As we were leaving the beach, we met Robert walking down in his vast cowboy hat. He asked: 'Did you do the traverse?', and when I said yes, looked pleased. I was glad I had ignored Joy's advice not to risk breaking my neck.

A couple of days later, I came in from teaching a class and found Robert in our kitchen. He was teaching my son Damon how to split a banana into three with his thumbnail. I had no idea that a banana could be split lengthwise in such a manner, and totally forgot it until Damon reminded me of it long after Graves's death.

Later, Robert gave Damon his children's book The Poor Boy Who Followed His Star. And when, a few years later, Damon realised that the I, Claudius series on television, which he recorded and watched again and again, was by the tall man he had met in Deya, he was suitably impressed.

I walked back with Robert to the edge of the village, and we talked about Nostradamus. He asked me whether I thought the 'Hister' quatrains referred Hitler, or to the River Danube (the Ister), and I said that my own reading of Nostradamus suggested that it was Hitler who was being referred to.

On another of these walks - or perhaps it was when we were talking in his tiny study - he made a comment that intrigued me: that true poetry was written in 'the fifth dimension.' As with so many of his pronouncements, he refused to explain what he meant.

And it was years later, when I was thinking about the whole question of dimensions, that I realised that the fifth dimension is freedom.
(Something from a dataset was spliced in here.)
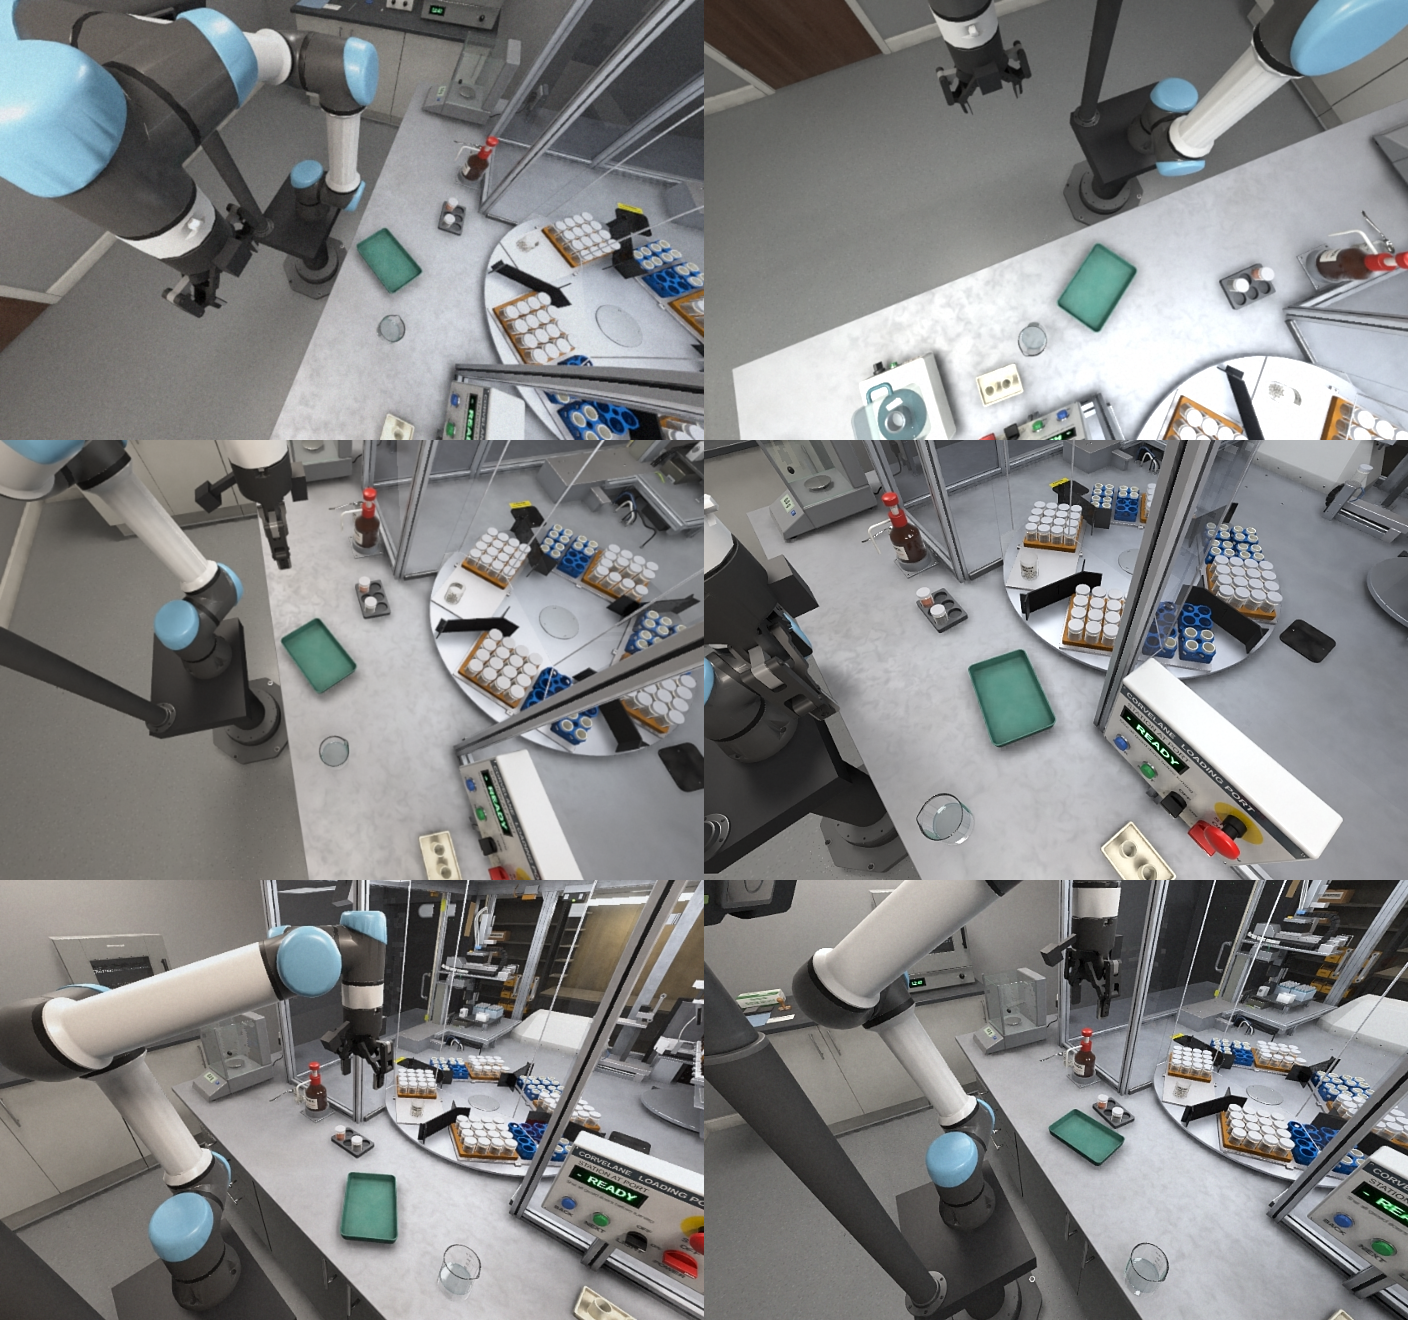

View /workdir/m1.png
You can define an object with two dimensions, its latitude and longitude (although if it is above the ground, you need to add the third coordinate of height. But an animal has an extra dimension of freedom - the fourth dimension that Einstein called time. And most of us spend our lives trapped in time, like any other animal. But when a poet or artist is inspired, he achieves a sense of being 'above' time. He is, in fact, in the fifth dimension...
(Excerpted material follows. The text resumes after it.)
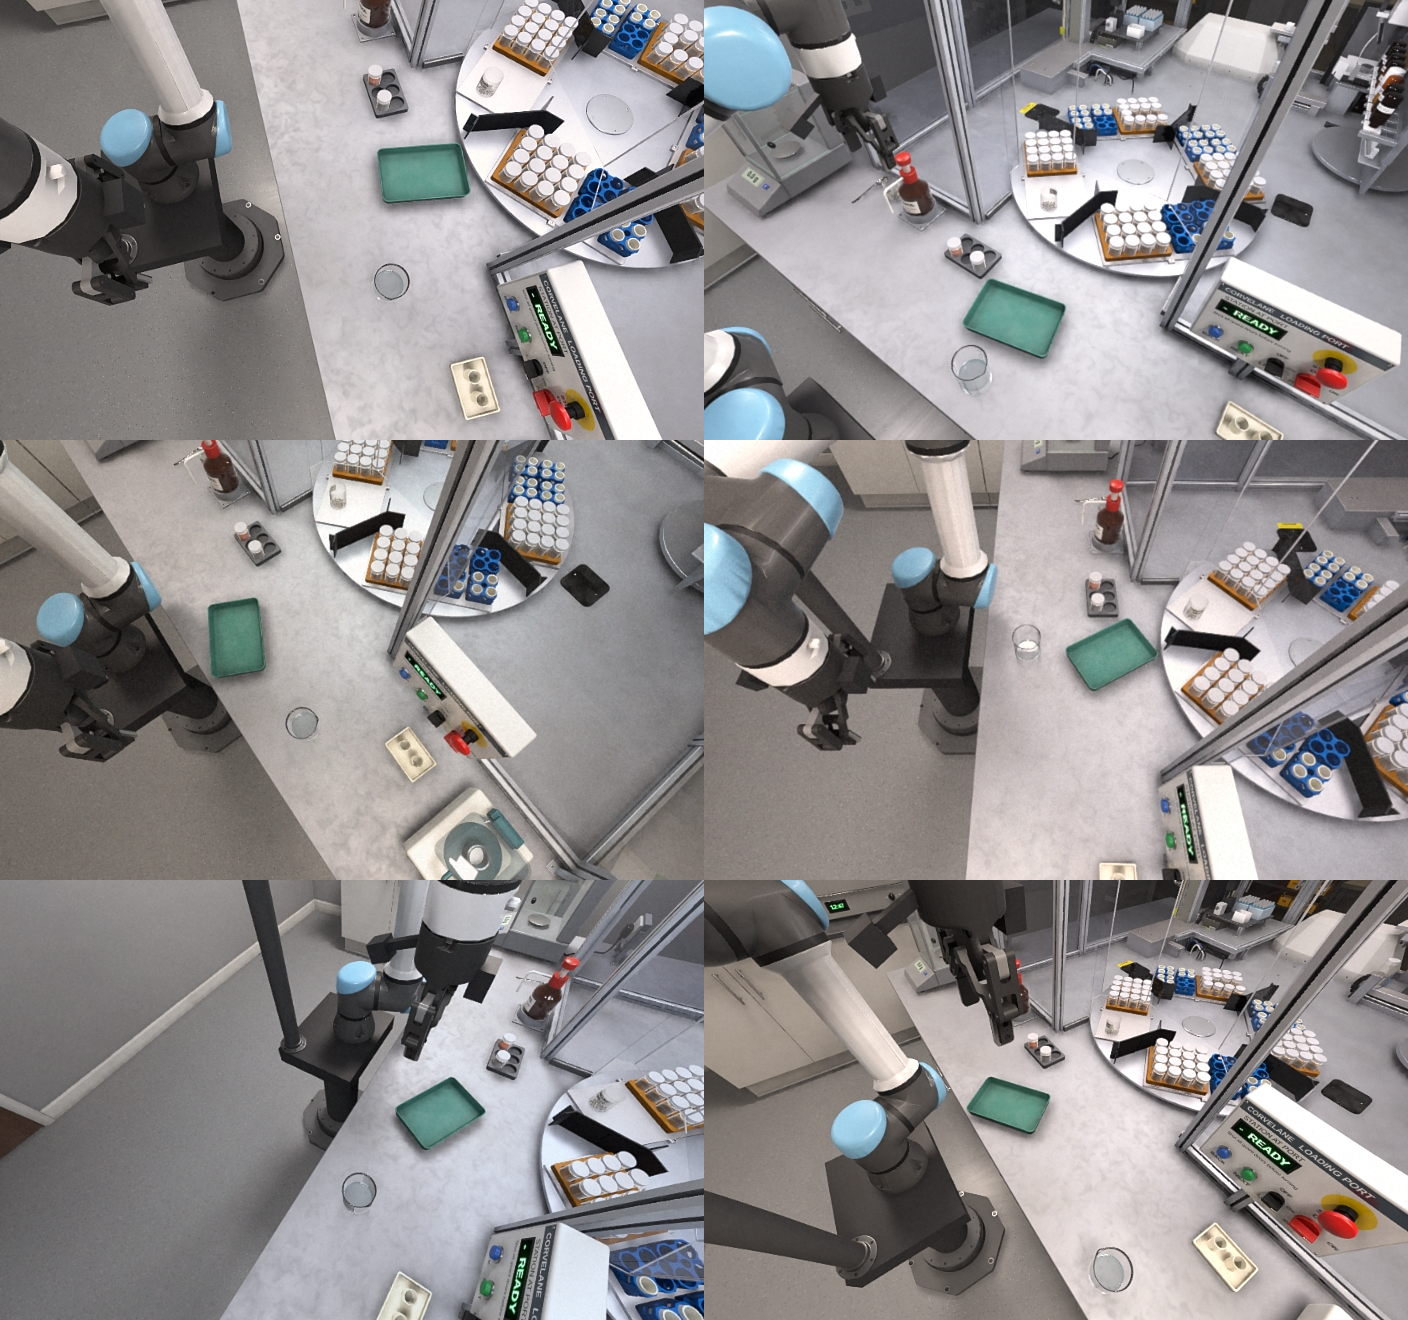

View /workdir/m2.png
Graves also made an interesting comment when we were speaking of 'the occult' - that many young men use a form of sorcery to seduce young women. I am convinced this is true. When a man's sexual desire becomes fixated on a woman, he seems to be able to exert a kind of telepathic influence that is a form of hypnosis.

This was obviously a matter that fascinated Graves. I have always found women delightful and charming, but for the past forty five years have been quite happily married to Joy, (whom I met when she was 21 and 1 22) with no inclination to seek additional embodiments of the eternal feminine. But then, I am a typical Cancer, and attach great importance to family and domestic background. Graves was a Leo, with all their drive and dramatic flair, and I suspect that Venus played some important part in his birth chart. He needed women as 'muses', and I was told that his enthusiasms caused Beryl a few moments of anxiety.

There was in the village a beautiful, dark-haired girl, the daughter of a rich American (Deya was full of rich Americans), who was Robert's current muse. She also came to some of my classes and lectures, and seemed to me a sweet, good-natured girl who was slightly bewildered by the admiration of this elderly poet, and had no desire to be anyone's muse. (In 1969, Robert was 74, and was convinced that he would die at any moment - he told Bob DeMaria that when he fell asleep at night, he was never sure whether he would wake up in the morning; in fact, he lived to be 90).

I do not know whether Robert ever had sexual relations with his muses, although I gather that he used to walk over the mountain to the next village, Soller, to see yet another of them. (This is commemorated in a poem called 'Around the Mountain'). But the tales of Laura Riding that I heard around the village made me suspect that he had an element of masochism, and rather enjoyed being made unhappy by women. I did not disapprove, but it seemed to me a waste of time and emotional energy to be in love with more than one woman at a time.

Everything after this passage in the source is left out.